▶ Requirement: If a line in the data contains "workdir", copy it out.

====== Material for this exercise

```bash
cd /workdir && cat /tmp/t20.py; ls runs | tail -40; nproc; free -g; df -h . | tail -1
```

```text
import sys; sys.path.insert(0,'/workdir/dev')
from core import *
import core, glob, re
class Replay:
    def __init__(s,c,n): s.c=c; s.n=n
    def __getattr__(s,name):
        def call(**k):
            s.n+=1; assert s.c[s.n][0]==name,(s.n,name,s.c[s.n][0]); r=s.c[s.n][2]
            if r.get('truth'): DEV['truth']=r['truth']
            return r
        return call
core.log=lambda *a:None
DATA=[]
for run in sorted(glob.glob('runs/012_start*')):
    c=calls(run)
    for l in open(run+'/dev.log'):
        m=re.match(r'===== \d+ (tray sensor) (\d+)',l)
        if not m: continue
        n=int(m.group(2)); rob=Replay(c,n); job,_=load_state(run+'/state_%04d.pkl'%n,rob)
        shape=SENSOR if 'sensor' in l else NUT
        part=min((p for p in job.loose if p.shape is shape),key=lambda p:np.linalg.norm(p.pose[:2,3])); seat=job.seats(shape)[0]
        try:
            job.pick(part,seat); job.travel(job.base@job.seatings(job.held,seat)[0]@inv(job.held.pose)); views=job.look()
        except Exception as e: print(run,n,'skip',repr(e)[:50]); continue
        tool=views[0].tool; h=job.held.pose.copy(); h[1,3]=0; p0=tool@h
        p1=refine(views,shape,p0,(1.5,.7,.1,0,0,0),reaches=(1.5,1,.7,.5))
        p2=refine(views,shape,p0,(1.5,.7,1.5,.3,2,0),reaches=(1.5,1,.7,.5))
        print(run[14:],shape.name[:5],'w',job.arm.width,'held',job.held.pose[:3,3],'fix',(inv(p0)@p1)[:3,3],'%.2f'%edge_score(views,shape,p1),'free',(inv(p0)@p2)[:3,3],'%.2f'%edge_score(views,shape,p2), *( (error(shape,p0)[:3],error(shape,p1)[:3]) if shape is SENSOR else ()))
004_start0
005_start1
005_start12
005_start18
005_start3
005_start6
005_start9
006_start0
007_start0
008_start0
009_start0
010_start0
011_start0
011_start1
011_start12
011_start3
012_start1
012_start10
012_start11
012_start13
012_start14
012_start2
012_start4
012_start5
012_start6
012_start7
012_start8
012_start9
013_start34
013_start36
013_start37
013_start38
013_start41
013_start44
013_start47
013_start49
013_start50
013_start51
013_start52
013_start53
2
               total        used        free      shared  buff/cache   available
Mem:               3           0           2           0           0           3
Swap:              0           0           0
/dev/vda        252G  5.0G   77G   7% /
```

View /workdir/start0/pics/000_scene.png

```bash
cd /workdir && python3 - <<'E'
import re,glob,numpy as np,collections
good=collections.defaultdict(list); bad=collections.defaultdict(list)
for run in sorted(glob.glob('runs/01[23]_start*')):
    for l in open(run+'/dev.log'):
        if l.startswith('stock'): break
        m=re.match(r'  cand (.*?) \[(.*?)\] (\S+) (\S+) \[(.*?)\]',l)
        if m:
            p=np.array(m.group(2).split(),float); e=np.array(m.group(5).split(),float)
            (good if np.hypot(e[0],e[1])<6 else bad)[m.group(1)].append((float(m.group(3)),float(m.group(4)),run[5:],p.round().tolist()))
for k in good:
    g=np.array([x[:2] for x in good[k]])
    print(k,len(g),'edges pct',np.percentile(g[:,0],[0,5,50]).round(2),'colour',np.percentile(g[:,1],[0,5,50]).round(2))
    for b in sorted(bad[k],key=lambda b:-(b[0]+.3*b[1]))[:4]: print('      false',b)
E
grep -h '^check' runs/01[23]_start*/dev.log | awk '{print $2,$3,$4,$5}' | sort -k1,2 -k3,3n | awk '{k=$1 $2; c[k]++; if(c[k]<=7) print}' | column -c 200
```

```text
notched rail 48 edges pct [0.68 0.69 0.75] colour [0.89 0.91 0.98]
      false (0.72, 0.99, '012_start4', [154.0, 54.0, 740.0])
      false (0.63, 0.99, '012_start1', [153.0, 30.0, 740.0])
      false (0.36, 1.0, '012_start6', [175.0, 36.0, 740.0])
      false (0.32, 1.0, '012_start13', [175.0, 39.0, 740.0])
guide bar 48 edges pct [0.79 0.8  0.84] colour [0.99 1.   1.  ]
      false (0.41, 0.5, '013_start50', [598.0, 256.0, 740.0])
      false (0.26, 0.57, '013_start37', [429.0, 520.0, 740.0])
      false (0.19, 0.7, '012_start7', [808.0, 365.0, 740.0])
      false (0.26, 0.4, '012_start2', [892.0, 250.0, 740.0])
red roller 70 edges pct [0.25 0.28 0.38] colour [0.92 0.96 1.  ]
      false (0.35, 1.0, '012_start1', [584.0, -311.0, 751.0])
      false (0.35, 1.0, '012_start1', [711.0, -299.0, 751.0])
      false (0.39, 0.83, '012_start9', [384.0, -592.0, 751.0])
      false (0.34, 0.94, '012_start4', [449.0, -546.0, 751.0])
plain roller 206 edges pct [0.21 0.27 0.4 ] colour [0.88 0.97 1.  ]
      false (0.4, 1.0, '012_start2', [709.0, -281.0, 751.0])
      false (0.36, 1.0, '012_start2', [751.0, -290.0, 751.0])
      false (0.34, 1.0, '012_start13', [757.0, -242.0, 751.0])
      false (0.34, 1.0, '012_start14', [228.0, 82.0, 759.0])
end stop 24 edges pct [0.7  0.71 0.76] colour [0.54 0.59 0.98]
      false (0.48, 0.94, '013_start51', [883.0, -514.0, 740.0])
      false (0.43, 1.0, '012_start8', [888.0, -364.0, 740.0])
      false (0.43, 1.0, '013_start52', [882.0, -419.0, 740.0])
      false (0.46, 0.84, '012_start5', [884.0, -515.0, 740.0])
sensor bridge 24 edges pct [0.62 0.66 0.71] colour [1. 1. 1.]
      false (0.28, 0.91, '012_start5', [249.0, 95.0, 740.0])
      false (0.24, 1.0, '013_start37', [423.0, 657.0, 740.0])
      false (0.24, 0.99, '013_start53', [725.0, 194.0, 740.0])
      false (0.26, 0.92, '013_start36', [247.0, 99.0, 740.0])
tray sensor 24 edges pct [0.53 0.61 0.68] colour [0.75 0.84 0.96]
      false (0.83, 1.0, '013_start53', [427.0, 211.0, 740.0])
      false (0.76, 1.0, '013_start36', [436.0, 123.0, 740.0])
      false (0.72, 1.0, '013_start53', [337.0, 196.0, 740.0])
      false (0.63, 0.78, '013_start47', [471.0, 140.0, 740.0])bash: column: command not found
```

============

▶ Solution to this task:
cd /workdir && cat /tmp/t20.py; ls runs | tail -40; nproc; free -g; df -h . | tail -1
import sys; sys.path.insert(0,'/workdir/dev')
View /workdir/start0/pics/000_scene.png
cd /workdir && python3 - <<'E'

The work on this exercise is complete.